И та власть была именно безликой все те портреты в рамочках выражали не чью-то вполне конкретную людскую сущность, а бесовское бездушие и впрямь-таки вот вознесшейся на самые небеса совершенно бесславной большевистской когорты.
Она правила бездумно, не видя перед собой никакой народ, а только серые массы в которых она нуждалась как в точке абстрактной опоры, то вот никак только больше…
Все первоначальные лозунги власти были тут же забыты и превратились в простые фетиши с помощью, которых простой люд держали в полном и чисто временном ослеплении.
Да и вообще, как говорится коли огромные массы населения были поставлены перед самой реальной угрозой голодной смерти, то и громкие лозунги свободы, равенства и братства оборачивались одной только своей самой страшной же противоположностью.
Свобода сама собой превратилась в свободу умирать, равенство — в равенство перед болезнью и истощением, братство — в братство общей нищеты, разрухи и в конечном итоге могилы.
Причем все это стало до чего вот прямым следствием гражданской войны — той до чего еще неизбежной спутницы всякой революции, которая разрывает общество на части и сталкивает доселе близких людей лбами друг с другом.
От страны к стране различается один лишь только масштаб общей трагедии: в Англии — десятки тысяч погибших, во Франции — сотни тысяч, в России — миллионы.
И, быть может, самая страшная ее сторона состоит не только в числе людских жертв, но и в том, что в годы братоубийства народ теряет всякую свою нравственную опору.
Лучшие люди начинают уничтожать друг друга — во имя старых верований или новых идеологий, во имя прошлого или во имя обещанного светлого грядущего.
И именно тогда и происходит то может быть и временное, но сколь так безмерно тяжелое нравственное обнищание общества, последствия которого будут ощущаться затем еще до чего только долгие десятилетия.
171
И, разумеется, вполне налицо самая так весьма наглядная закономерность — почти уж историческая последовательность, постепенно переходящая в ранг самого очевидного факта: где бы в Европе ни вспыхивала революция, вслед за ней неизбежно же начиналась кровопролитная гражданская война.

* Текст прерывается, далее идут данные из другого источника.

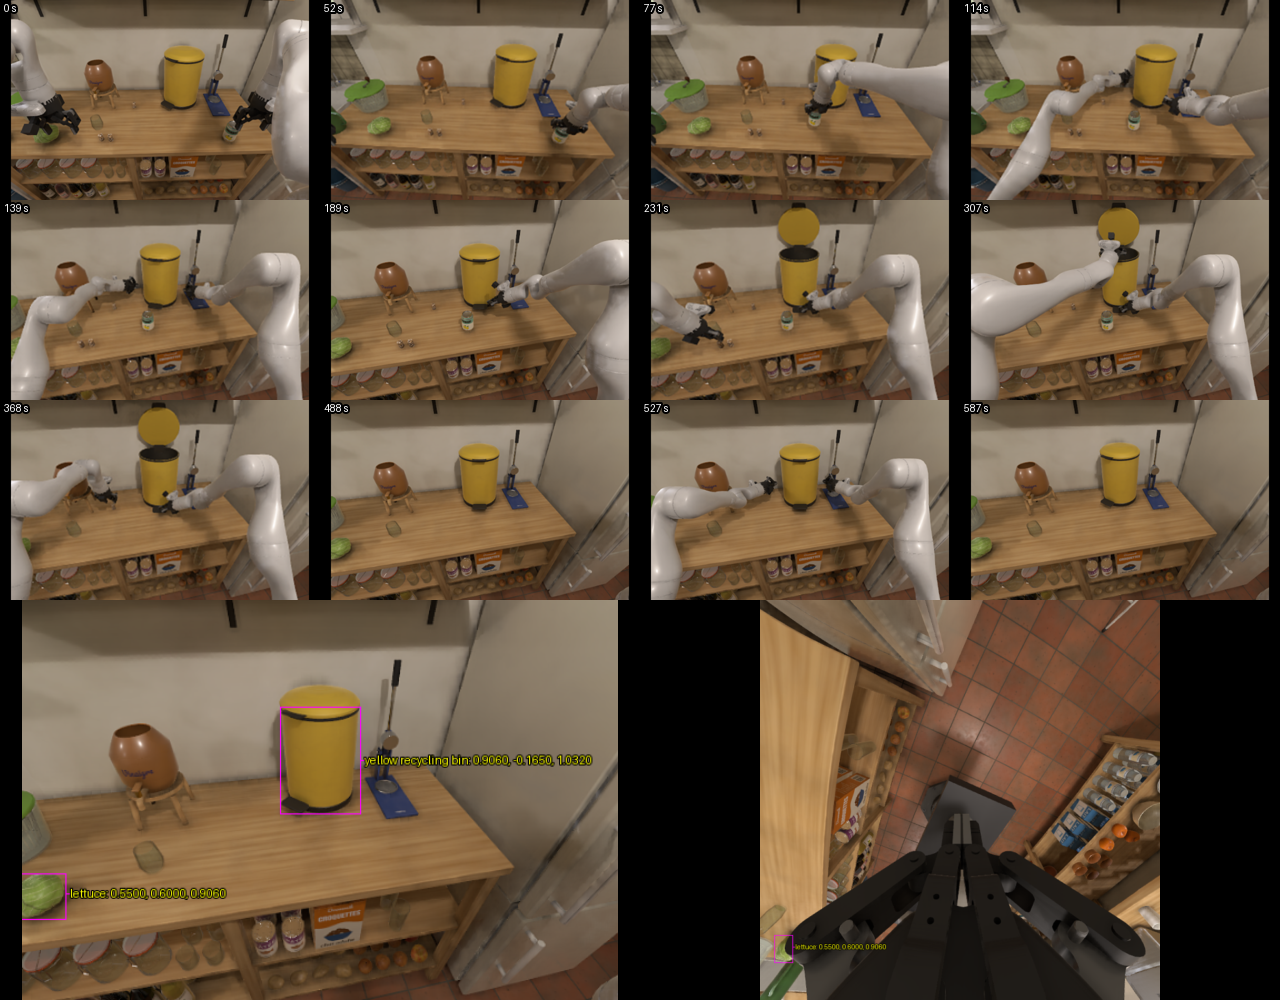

И исход ее, как правило, вовсе не напоминал завершение войны Севера и Юга в Соединенных Штатах нет то уж явно была самая так безумная катастрофа.
И ведь раз за разом была она куда только поболее глубокой и безмерно во всем разрушительной.
В такие времена внезапно становится возможным то, что при иных обстоятельствах казалось бы явно немыслимым: полное раскрепощение душ, прежде скованных хотя бы самыми мелкими остатками нравственных ограничений.
Ослепленные яростью, люди разрывают последние звенья тех цепей, которые еще пока вот удерживали их в пределах самой элементарной человеческой гуманности.
И тогда, в этом неописуемом хаосе революционных явей, близкие люди — нередко кровные родственники — начинают без колебаний обрекать друг друга на самую мучительную смерть, не испытывая при этом ни раскаяния, ни страха возмездия.
И главное это вовсе не мелкие корыстные интересы толкали тогда людей к оружию.
Нет — миллионы, воодушевленные до чего уж поспешно усвоенными ими бравыми идеями, с гордо поднятой головой вступали в бой ради совершенно так призрачных, всецело же воображаемых благ никак так несбыточного грядущего.
А противостояли им те, кто был доверху переполнен горьким и вполне оправданным недоверием ко всем этим обещаниям.
То есть те кто остался полностью же равнодушен к тем самым до чего еще пресловутым радостям некоего грядущего бесклассового и безмятежного дальнейшего существования.
172
Но без тех самых внешних, грубо давящих на народ обстоятельств — равно как и без чрезмерно мечтательной, внутренне разогретой интеллигенции — ни одна революция, по существу, нигде и никогда не могла бы действительно состояться.